Neel Smith on github Openly available work in digital classics

Working with canonically citable texts at scale

I’ve been reading a lot about Apache Spark recently, and am intrigued with its potential to open up distributed computing to a wider audience. How many methods for literary analysis of large corpora might benefit from distributed processing and storage?

The CITE architecture project defines an abstract model for citable texts (the OHCO2 model). Thanks to this abstraction, in my work with the HC MID club and Homer Multitext project, I routinely generate multiple representations of texts from a single source, secure in the knowledge that they preserve all the OHCO2 properties of the original. (Typically, I start from XML editions as sources for generating tabular and directed graph representations using the quick and dirty cite library.) Since CTS URNs provide a notation for citing passages of text in the OHCO2 model, they can define keys in a relational model, nodes in a graph, or identifers to retrieve content (e.g., using the Canonical Text Service protocol, or in some kind of CTS URN-aware linked data service).

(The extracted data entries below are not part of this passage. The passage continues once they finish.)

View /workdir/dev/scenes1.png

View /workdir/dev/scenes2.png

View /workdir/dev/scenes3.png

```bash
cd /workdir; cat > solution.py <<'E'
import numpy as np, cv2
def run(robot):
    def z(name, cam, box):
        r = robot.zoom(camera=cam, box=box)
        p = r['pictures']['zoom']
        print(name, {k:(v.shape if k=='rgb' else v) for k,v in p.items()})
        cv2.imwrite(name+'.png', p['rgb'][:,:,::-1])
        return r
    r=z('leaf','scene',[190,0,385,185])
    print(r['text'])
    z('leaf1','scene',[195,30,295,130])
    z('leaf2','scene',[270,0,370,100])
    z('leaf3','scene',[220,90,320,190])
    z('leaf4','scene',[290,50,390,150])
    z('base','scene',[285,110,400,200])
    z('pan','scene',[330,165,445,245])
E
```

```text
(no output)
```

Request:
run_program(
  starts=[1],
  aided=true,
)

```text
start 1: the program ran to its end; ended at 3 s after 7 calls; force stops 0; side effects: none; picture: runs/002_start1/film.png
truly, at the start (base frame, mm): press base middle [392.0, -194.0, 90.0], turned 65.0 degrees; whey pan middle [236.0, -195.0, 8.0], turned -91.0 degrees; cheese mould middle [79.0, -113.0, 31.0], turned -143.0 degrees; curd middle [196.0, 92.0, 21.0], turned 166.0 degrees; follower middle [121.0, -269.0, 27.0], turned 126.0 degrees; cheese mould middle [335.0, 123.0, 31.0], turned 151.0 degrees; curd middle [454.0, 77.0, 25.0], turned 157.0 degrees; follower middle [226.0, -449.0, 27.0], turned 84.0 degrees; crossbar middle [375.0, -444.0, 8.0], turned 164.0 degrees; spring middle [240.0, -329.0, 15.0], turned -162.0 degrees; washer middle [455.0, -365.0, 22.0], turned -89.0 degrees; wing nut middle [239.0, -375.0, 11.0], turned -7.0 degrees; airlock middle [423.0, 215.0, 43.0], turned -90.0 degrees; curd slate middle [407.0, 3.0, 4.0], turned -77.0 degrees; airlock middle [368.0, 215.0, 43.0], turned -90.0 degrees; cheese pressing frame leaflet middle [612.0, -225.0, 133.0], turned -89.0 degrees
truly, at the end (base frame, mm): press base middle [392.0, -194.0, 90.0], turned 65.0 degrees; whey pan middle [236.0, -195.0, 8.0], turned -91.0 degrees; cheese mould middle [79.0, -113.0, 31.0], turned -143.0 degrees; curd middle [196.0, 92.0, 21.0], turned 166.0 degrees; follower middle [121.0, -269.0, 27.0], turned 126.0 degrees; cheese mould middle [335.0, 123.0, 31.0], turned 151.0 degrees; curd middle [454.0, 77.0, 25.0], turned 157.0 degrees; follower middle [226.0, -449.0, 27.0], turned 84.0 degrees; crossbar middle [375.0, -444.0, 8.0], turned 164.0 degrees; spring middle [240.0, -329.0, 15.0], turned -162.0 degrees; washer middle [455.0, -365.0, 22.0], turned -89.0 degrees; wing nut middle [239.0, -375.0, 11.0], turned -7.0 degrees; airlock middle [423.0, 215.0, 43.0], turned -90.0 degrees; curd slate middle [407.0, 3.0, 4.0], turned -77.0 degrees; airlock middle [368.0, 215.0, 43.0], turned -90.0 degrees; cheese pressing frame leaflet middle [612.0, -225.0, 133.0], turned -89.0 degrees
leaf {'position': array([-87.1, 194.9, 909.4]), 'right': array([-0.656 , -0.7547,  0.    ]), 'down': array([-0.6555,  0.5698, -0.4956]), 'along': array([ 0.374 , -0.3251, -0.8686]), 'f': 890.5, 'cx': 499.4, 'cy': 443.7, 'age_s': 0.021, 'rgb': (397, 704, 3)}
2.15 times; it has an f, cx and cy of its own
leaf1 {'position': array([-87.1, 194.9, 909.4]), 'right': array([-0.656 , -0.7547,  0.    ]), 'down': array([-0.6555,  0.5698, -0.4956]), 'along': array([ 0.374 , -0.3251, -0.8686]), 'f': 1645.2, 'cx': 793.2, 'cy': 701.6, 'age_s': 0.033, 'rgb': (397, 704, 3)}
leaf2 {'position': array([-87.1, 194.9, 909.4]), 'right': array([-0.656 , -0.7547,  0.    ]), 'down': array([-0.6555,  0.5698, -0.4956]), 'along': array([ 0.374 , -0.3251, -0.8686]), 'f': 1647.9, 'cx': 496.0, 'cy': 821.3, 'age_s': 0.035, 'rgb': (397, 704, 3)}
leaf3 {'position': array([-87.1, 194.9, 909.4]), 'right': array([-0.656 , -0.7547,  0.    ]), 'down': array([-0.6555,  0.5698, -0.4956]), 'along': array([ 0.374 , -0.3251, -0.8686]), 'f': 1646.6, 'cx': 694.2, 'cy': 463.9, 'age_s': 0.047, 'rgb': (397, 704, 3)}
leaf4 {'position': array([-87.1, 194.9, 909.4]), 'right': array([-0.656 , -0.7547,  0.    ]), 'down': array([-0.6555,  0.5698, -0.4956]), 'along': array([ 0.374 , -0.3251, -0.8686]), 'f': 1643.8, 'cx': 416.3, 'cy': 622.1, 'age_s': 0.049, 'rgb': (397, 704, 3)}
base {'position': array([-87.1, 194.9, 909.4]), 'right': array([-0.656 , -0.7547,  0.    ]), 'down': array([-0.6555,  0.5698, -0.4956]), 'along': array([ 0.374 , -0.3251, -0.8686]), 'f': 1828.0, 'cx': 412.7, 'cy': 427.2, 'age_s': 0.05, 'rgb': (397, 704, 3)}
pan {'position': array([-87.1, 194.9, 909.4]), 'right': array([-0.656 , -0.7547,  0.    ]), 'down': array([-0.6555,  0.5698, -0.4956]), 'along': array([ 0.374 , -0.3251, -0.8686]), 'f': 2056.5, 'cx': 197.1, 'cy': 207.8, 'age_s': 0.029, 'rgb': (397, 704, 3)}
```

It’s comforting to realize that the tables and directed graphs I already work with could be imported into various data sources supported by Spark. I’ve previously written CTS implementations relying on both SQL and SPARQL data sources. With Spark, the same environment that provides SQL querying could also be used for graph queries and machine learning. Isn’t the prospect of running a PageRank measurement on a network of Iliadic passages and scholia to the Iliad irresitible? Well, maybe that’s just my personal predilection, but how easily could you address your favorite text analysis problem in Spark? And with support for R and python APIs, in addition to the native JVM APIs, many digital humanists may already have preferred code libraries they could continue to use.

In the past, I’ve used XML, relational and directed graph representations of citable texts in distinct environments depending on how I needed to manipulate the texts. With Spark’s abstraction of the Resilient Distributed Dataset (RDD), we could apply any of these conceptual to a corpus of canonically citable texts within the infrastructure provided by Spark alone.